Né à Nouméa en 1968, Marc Fromager est père de six enfants. Il a une forte expérience à l’international, ayant passé vingt ans à l’étranger, parcouru 180 pays et ayant travaillé près de 33 ans dans l’humanitaire. Homme de terrain, Marc Fromager a notamment parcouru la planète lorsqu’il dirigeait l’AED (Aide à l’Église en détresse) ou comme directeur de l’Information pour SOS Chrétiens d’Orient.
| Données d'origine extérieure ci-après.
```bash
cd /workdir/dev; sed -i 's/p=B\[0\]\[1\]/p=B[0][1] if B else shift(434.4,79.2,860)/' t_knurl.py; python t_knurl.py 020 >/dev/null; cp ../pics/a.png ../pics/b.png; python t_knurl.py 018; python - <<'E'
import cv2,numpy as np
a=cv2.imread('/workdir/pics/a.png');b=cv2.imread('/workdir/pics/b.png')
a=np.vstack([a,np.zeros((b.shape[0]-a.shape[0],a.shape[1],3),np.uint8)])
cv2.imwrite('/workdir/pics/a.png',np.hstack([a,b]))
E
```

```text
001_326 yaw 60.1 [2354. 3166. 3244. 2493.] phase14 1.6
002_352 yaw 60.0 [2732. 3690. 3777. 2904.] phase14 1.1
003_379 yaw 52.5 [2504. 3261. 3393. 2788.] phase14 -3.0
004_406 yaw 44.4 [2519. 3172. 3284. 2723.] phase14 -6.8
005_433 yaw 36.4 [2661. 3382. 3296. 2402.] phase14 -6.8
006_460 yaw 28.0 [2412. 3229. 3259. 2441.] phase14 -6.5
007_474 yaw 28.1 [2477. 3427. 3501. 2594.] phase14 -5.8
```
Homme de terrain, il est par ailleurs un chroniqueur régulier pour Le Diplomate et l’auteur du livre Guerres, pétrole et radicalisme, les chrétiens d’Orient pris en étau, Éditions Salvator, 2015, Prix “La Plume et l’Épée” en 2016. 

Dans cet entretien exclusif pour Le Diplomate, il nous présente son nouvel ouvrage, Ukraine, Gaza et autres tracas, Les chrétiens d’Orient dans le nouveau grand jeu, Éditions Salvator, 2024.

Propos recueillis par Angélique Bouchard 

Le Diplomate : Dans votre dernier livre “Ukraine, Gaza et autres tracas”, vous mentionnez le “nouveau Grand Jeu”. Pouvez-vous expliquer ce concept et comment il influence la situation des chrétiens d’Orient ?

Marc Fromager : Certains concepts géopolitiques sont en effet nécessaires, me semble-t-il, pour comprendre les grandes mutations que le monde est en train de vivre. Les deux concepts principaux exposés dans cet ouvrage ont été définis par les Britanniques au XIXème siècle et retravaillés par les Américains au XXème, dont celui de Heartland / Rimland et celui en effet du Grand Jeu. 

Initialement consacré à l’affrontement essentiellement indirect que se livraient les empires russe et britannique en Asie centrale avec la création de l’Afghanistan comme zone tampon, le Grand jeu a été remis au goût du jour par deux nouveaux « joueurs » : les Russes sont toujours là mais les Américains ont remplacé les Britanniques et maintenant, les Chinois sont rentrés dans la danse. 

On retrouve donc l’ours russe, l’aigle américain et le dragon chinois qui s’observent et se jaugent, sans pour autant s’empêcher d’intervenir, mais le plus souvent en essayant de demeurer sous les radars. La Géorgie par exemple illustre très bien ce jeu avec l’aigle qui essaie de s’emparer de la proie – de faire basculer ce pays du Caucase dans le camp occidental – pendant que l’ours veille au grain.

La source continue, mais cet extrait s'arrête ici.